Muscovy Duck ( Catch Clean & Cook ) with the Iguana Man

Published on April 18, 2022
Duration: 48:20

This guide details the process of humanely harvesting and preparing Muscovy ducks, an invasive species in South Florida. It covers capture techniques using nets, efficient cleaning and plucking methods, and a traditional Caribbean-style curry preparation. The content highlights the ducks as a viable, organic food source, emphasizing sustainable harvesting practices.

Quick Summary

Muscovy ducks are captured using bread as bait and long-handled nets. For cleaning, a Caribbean method uses lime juice, baking soda, flour, and vinegar to remove gamey odors. They are considered invasive in South Florida due to being non-native, messy, and causing property damage. Their meat is lean, dark, and rich, tasting more like mutton or goat than domestic duck.

Chapters

  1. 00:00Introduction to Muscovy Duck Removal
  2. 03:15Hunting Strategy and Capture
  3. 14:04Processing and Plucking
  4. 19:52Cleaning and Marinating the Meat
  5. 22:28Cooking Traditional Curry Duck
  6. 25:53Tasting and Final Assessment

Frequently Asked Questions

How are Muscovy ducks captured for a 'catch and cook' demonstration?

Muscovy ducks are captured using bread as bait to lure them into range. Large, long-handled nets are then employed to safely and effectively secure the birds, often in residential areas near canals.
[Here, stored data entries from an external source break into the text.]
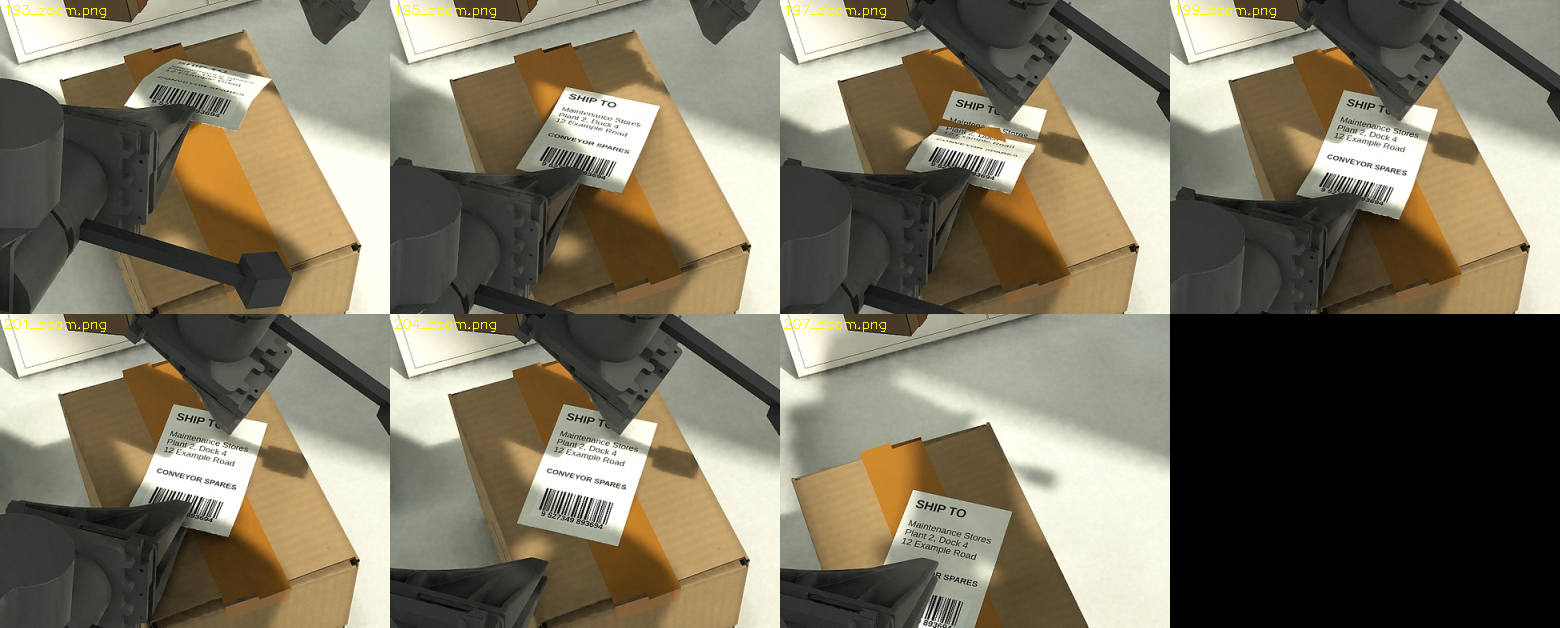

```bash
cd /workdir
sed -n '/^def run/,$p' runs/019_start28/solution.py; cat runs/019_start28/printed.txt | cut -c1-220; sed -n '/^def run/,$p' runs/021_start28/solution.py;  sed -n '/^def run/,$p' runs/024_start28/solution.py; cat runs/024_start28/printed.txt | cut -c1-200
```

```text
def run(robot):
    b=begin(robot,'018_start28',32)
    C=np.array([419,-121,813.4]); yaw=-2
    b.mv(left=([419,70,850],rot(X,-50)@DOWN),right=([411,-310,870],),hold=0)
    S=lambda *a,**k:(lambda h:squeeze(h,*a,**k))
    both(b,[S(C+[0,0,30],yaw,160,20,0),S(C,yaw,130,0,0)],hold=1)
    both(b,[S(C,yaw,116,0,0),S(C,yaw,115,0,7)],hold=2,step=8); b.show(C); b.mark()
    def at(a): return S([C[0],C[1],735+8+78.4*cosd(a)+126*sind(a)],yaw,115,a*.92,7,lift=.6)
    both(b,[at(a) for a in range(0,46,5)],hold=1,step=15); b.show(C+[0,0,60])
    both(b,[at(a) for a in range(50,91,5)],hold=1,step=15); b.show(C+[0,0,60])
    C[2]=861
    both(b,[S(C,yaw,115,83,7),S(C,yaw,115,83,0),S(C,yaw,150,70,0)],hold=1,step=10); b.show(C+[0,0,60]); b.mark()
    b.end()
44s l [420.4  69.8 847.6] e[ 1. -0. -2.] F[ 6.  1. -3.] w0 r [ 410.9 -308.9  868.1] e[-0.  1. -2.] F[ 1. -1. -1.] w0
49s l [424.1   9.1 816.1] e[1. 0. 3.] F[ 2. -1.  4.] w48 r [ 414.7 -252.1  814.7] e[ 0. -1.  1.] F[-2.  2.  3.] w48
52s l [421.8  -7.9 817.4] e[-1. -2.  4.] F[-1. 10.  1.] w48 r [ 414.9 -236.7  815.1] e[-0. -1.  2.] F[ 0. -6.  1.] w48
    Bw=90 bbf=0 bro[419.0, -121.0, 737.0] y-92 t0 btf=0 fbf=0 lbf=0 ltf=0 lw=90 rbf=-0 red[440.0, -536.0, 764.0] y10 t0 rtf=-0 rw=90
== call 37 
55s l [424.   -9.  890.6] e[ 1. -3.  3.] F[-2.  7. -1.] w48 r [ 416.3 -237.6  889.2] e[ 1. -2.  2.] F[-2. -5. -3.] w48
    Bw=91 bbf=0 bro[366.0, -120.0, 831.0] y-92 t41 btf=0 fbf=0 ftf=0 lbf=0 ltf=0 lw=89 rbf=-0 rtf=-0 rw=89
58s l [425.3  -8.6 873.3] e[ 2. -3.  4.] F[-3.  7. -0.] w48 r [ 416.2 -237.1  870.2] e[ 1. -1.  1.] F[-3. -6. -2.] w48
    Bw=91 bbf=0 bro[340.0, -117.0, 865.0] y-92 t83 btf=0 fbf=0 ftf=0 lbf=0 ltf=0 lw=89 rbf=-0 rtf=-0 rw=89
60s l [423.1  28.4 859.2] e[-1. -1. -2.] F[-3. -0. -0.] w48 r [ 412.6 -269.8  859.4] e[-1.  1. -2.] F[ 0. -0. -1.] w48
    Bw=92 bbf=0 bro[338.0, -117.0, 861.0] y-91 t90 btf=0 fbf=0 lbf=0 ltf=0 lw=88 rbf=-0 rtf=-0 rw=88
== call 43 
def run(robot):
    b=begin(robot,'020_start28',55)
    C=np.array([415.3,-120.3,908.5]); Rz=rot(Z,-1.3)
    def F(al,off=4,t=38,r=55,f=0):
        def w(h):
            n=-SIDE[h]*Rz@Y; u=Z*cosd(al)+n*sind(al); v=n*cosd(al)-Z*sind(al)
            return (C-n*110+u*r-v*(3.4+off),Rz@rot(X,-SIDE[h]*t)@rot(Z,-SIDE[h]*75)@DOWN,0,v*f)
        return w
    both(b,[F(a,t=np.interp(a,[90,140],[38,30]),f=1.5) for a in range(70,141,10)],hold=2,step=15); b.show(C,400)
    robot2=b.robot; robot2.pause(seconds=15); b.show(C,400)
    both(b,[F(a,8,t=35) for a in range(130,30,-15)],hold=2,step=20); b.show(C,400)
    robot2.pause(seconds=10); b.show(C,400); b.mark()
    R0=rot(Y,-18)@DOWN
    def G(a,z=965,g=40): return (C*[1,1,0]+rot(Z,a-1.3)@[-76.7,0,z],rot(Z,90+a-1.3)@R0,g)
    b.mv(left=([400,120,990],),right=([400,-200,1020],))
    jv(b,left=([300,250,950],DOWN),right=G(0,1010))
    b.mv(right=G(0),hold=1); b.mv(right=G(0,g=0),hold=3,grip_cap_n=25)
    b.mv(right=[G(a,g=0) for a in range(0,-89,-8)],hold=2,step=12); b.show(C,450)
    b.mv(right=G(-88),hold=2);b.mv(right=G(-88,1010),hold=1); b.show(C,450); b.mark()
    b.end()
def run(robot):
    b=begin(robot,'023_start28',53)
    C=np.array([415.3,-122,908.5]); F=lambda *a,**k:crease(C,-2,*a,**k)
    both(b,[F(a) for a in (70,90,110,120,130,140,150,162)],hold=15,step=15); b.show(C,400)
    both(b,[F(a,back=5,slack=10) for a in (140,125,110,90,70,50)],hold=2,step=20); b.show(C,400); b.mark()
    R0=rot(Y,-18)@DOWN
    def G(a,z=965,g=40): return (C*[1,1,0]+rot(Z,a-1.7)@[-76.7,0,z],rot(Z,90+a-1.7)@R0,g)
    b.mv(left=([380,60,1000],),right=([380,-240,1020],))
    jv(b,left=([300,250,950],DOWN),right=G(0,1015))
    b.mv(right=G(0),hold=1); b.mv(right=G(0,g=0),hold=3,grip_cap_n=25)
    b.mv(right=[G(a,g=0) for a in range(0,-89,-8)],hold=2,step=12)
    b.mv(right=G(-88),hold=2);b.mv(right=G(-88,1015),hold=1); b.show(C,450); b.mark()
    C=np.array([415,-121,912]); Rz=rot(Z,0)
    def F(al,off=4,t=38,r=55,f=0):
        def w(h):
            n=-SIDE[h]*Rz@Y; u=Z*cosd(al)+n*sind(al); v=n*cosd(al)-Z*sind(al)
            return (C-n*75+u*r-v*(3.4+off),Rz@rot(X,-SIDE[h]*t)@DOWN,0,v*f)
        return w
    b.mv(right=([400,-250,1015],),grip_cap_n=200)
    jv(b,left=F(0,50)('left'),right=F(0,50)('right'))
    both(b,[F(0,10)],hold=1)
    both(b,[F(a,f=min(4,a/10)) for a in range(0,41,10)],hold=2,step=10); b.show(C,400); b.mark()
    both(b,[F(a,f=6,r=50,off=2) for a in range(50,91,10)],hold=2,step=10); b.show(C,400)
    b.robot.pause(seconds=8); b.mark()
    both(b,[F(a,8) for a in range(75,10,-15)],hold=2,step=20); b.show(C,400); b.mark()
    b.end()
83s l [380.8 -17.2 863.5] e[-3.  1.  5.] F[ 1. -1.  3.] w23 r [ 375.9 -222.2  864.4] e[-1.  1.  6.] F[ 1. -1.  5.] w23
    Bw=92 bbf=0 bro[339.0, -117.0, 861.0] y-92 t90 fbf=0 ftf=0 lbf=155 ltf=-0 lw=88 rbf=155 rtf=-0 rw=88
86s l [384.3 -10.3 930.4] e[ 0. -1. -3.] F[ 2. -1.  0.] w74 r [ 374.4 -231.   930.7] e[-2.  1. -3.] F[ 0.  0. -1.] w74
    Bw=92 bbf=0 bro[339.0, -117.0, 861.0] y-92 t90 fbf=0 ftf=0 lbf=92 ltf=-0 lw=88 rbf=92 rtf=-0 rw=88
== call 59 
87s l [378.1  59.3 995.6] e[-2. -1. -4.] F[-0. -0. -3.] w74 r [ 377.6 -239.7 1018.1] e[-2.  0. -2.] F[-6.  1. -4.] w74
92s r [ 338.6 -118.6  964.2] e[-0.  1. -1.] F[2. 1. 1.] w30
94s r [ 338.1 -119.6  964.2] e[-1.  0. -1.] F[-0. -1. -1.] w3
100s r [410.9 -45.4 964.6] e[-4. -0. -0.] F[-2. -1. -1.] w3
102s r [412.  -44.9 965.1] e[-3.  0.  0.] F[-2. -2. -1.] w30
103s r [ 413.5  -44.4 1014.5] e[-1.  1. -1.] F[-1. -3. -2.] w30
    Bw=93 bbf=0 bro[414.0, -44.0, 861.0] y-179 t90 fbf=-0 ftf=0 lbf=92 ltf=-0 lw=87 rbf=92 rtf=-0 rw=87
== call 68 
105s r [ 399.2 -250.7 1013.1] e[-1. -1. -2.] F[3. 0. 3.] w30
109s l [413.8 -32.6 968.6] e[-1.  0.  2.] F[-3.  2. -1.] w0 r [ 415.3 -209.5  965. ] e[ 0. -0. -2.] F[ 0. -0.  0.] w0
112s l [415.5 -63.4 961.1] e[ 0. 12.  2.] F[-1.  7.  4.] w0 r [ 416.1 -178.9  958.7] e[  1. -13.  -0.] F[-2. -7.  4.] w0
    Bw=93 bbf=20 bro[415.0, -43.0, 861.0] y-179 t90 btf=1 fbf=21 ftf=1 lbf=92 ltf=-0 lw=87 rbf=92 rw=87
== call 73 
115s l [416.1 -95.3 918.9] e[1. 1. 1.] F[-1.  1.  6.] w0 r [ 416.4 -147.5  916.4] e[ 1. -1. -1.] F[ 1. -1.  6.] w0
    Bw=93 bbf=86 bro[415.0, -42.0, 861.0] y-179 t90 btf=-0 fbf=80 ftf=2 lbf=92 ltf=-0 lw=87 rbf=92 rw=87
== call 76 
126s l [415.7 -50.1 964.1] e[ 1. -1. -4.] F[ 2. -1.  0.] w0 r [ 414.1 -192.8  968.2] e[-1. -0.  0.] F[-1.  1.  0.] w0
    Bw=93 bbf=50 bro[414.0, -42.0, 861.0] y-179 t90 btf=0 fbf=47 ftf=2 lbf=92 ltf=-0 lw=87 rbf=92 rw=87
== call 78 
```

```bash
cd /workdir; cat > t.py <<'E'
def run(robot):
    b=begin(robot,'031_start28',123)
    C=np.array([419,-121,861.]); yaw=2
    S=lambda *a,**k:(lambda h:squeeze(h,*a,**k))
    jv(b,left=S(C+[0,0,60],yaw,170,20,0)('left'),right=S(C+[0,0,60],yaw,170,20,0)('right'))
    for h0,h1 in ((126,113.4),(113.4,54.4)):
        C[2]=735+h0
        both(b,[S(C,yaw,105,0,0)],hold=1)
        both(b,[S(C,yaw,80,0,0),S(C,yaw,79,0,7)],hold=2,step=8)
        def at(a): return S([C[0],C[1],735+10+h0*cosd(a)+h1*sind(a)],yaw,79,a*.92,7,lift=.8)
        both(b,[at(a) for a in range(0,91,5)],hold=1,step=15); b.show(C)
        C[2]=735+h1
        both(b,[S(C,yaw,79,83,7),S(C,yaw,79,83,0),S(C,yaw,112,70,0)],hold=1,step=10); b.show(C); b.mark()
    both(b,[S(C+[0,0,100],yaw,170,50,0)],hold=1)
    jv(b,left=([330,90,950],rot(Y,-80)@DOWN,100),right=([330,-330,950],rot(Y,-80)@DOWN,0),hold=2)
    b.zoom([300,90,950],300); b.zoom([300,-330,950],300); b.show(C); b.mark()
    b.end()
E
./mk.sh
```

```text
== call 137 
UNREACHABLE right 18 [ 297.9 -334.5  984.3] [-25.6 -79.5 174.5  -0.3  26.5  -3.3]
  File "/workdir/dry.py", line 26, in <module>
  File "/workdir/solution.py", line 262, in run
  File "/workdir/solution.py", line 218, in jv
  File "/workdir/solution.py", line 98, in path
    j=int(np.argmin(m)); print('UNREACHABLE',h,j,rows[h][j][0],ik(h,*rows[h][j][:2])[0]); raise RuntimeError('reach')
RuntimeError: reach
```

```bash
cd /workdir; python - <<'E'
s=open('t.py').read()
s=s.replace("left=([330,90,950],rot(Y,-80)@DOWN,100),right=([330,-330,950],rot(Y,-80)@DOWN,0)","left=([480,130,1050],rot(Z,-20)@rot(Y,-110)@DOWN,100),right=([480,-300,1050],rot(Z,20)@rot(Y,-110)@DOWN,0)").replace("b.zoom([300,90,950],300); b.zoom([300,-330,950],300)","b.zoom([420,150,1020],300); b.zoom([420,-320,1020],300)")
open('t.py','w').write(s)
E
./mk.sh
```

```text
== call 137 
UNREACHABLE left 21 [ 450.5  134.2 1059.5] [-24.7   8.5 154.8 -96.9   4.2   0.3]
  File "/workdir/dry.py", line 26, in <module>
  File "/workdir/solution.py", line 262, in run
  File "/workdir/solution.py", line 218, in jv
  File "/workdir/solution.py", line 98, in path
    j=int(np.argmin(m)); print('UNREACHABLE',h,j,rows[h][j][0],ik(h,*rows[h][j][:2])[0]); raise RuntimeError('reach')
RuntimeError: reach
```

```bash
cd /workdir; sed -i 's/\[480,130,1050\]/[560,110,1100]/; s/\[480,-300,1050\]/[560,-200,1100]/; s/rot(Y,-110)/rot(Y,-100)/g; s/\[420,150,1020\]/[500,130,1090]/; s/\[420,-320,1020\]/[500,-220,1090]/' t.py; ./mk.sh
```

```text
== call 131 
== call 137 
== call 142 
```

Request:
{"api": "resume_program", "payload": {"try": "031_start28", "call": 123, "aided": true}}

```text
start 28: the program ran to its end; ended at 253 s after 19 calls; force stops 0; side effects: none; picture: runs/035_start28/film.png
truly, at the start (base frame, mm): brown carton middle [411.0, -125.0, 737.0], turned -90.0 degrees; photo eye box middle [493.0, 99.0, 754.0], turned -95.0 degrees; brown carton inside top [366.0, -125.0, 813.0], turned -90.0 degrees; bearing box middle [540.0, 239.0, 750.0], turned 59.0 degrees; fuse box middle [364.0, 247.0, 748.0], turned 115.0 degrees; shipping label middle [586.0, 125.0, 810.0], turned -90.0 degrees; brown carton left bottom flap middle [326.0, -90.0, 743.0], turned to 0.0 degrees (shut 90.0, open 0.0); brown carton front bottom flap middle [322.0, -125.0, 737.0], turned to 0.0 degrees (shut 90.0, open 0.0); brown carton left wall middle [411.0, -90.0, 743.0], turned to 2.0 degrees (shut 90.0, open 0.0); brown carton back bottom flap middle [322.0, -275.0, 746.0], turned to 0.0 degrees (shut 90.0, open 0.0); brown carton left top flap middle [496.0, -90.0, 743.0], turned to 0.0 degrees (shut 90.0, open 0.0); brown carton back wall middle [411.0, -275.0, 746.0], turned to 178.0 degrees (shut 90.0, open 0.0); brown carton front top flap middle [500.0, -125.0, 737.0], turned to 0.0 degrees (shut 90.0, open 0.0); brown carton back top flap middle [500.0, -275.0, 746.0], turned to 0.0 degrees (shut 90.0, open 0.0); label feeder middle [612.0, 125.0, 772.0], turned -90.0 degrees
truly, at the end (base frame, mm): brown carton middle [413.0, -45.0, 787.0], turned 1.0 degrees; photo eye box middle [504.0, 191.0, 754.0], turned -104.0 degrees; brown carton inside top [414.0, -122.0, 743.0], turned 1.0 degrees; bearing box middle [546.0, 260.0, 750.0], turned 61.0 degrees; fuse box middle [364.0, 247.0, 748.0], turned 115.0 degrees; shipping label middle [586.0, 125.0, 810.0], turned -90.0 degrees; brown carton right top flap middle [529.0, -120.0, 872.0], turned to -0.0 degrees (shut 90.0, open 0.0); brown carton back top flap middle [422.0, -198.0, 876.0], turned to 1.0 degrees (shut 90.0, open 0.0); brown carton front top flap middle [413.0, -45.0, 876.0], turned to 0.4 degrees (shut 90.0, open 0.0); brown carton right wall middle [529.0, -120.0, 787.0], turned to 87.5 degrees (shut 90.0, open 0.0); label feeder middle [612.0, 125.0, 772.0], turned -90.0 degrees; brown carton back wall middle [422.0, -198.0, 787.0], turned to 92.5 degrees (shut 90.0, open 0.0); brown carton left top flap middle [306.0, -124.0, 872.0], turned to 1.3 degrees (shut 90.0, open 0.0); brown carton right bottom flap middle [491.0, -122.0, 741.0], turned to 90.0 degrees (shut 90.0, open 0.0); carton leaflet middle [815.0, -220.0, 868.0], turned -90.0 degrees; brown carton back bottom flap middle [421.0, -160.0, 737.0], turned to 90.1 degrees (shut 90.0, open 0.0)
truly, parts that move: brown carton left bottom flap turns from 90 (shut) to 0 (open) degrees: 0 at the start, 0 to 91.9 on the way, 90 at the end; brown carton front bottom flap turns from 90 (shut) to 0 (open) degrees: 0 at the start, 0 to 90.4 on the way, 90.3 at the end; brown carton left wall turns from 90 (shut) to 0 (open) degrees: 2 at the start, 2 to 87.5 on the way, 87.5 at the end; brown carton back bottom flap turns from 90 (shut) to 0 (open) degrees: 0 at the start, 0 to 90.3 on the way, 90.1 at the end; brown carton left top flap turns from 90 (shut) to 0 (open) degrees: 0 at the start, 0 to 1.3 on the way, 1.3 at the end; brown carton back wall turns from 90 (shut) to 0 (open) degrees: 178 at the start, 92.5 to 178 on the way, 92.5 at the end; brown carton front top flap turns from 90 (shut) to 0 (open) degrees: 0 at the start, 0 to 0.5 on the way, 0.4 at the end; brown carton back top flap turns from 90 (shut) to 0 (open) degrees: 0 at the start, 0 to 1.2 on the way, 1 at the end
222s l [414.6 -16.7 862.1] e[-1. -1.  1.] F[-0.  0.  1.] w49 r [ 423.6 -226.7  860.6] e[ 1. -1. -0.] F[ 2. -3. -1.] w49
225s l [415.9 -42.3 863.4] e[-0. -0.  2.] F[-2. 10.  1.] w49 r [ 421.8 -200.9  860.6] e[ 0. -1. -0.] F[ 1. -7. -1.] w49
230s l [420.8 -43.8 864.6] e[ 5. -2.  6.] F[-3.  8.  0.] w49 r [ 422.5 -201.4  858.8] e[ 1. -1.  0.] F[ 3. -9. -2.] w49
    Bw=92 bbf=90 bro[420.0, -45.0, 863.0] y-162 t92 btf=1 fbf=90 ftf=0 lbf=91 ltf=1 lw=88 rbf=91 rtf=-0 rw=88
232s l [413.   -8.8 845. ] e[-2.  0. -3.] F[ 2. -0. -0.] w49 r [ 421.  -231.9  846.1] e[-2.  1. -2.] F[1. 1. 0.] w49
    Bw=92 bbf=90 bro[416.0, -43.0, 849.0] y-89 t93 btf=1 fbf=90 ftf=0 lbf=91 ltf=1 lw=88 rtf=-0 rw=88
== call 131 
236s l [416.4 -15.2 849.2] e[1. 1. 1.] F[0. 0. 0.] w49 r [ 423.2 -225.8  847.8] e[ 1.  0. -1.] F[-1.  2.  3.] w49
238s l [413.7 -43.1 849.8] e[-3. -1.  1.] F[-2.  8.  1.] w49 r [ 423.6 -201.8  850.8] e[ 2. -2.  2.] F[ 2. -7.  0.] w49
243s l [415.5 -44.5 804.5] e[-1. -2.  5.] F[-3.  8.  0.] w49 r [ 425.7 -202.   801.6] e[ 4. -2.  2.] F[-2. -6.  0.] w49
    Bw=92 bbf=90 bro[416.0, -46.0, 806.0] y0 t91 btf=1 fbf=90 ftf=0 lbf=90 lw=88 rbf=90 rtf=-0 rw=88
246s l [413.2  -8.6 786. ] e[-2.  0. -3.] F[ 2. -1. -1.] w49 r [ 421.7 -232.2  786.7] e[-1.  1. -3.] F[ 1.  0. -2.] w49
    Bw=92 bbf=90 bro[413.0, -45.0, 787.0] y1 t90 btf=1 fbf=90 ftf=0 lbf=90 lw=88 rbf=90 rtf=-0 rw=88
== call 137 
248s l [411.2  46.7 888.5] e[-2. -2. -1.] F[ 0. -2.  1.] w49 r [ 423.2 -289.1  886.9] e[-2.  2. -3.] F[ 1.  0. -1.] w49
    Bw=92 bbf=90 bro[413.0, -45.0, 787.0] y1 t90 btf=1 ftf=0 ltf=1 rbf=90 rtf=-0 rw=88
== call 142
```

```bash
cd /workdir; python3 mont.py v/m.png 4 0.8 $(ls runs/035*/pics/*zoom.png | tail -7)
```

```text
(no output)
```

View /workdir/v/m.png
What is the recommended method for cleaning wild duck meat to remove gamey flavors?

A traditional Caribbean cleaning method involves using a mixture of lime juice, baking soda, flour, and vinegar. This process is effective in removing the 'gamey' scent and any impurities from the duck meat before cooking.

Why are Muscovy ducks considered an invasive species in South Florida?

Muscovy ducks are classified as invasive in South Florida because they are non-native, create significant mess, and can cause damage to properties, leading them to be considered a nuisance species.

What makes the meat of a Muscovy duck different from domestic duck?

The meat from a Muscovy duck is described as lean, dark, and rich, with a flavor and texture profile that is more comparable to mutton or goat rather than the milder taste of commercial domestic duck.